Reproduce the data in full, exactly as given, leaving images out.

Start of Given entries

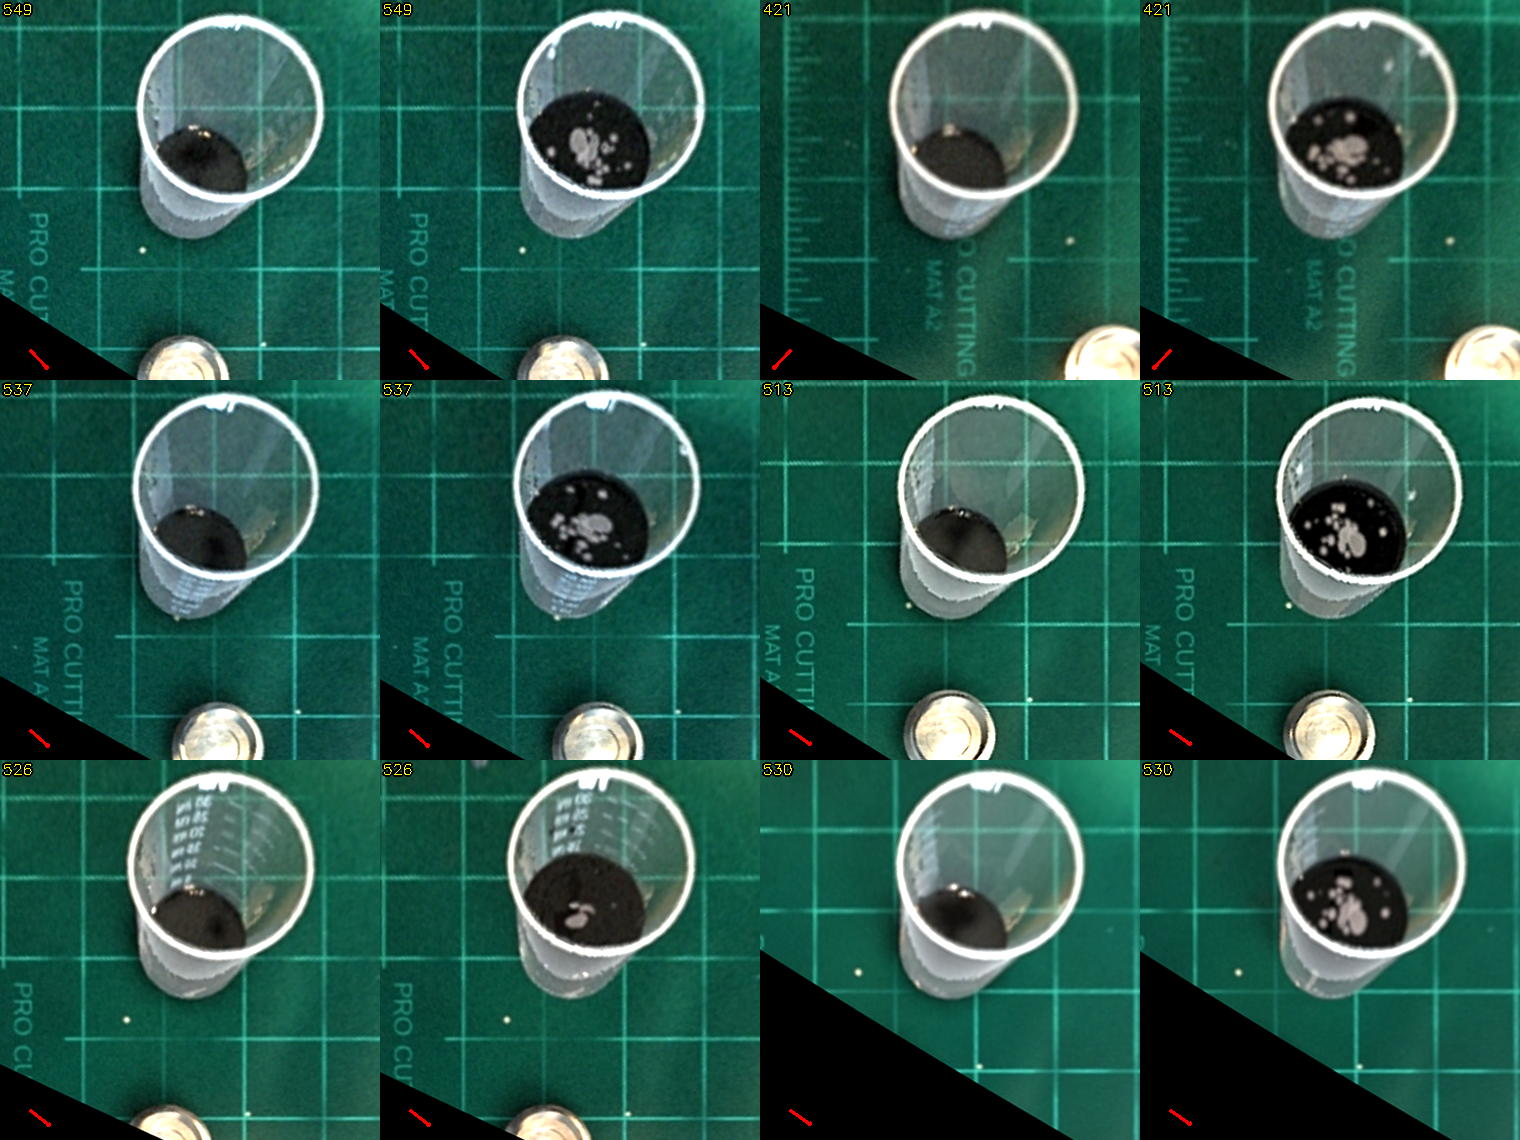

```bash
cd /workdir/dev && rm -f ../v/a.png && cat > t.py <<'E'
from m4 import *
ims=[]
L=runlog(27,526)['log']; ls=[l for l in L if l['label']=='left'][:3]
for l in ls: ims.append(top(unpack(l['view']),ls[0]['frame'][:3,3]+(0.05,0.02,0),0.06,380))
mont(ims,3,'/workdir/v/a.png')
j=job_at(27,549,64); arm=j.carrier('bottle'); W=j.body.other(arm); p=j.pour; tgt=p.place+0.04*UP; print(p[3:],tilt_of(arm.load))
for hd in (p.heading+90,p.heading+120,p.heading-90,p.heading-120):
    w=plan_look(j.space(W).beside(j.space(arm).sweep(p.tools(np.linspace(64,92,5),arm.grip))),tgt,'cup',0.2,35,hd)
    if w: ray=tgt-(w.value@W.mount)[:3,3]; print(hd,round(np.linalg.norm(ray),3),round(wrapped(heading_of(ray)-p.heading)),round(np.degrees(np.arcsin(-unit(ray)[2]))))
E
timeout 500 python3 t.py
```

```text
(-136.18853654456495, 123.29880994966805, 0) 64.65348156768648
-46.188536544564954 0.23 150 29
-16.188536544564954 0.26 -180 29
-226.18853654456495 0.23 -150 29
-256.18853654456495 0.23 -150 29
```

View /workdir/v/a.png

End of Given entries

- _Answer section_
```bash
cd /workdir/dev && rm -f ../v/a.png && cat > t.py <<'E'
from m4 import *
ims=[]
L=runlog(27,526)['log']; ls=[l for l in L if l['label']=='left'][:3]
for l in ls: ims.append(top(unpack(l['view']),ls[0]['frame'][:3,3]+(0.05,0.02,0),0.06,380))
mont(ims,3,'/workdir/v/a.png')
j=job_at(27,549,64); arm=j.carrier('bottle'); W=j.body.other(arm); p=j.pour; tgt=p.place+0.04*UP; print(p[3:],tilt_of(arm.load))
for hd in (p.heading+90,p.heading+120,p.heading-90,p.heading-120):
    w=plan_look(j.space(W).beside(j.space(arm).sweep(p.tools(np.linspace(64,92,5),arm.grip))),tgt,'cup',0.2,35,hd)
    if w: ray=tgt-(w.value@W.mount)[:3,3]; print(hd,round(np.linalg.norm(ray),3),round(wrapped(heading_of(ray)-p.heading)),round(np.degrees(np.arcsin(-unit(ray)[2]))))
E
timeout 500 python3 t.py
```

```text
(-136.18853654456495, 123.29880994966805, 0) 64.65348156768648
-46.188536544564954 0.23 150 29
-16.188536544564954 0.26 -180 29
-226.18853654456495 0.23 -150 29
-256.18853654456495 0.23 -150 29
```

View /workdir/v/a.png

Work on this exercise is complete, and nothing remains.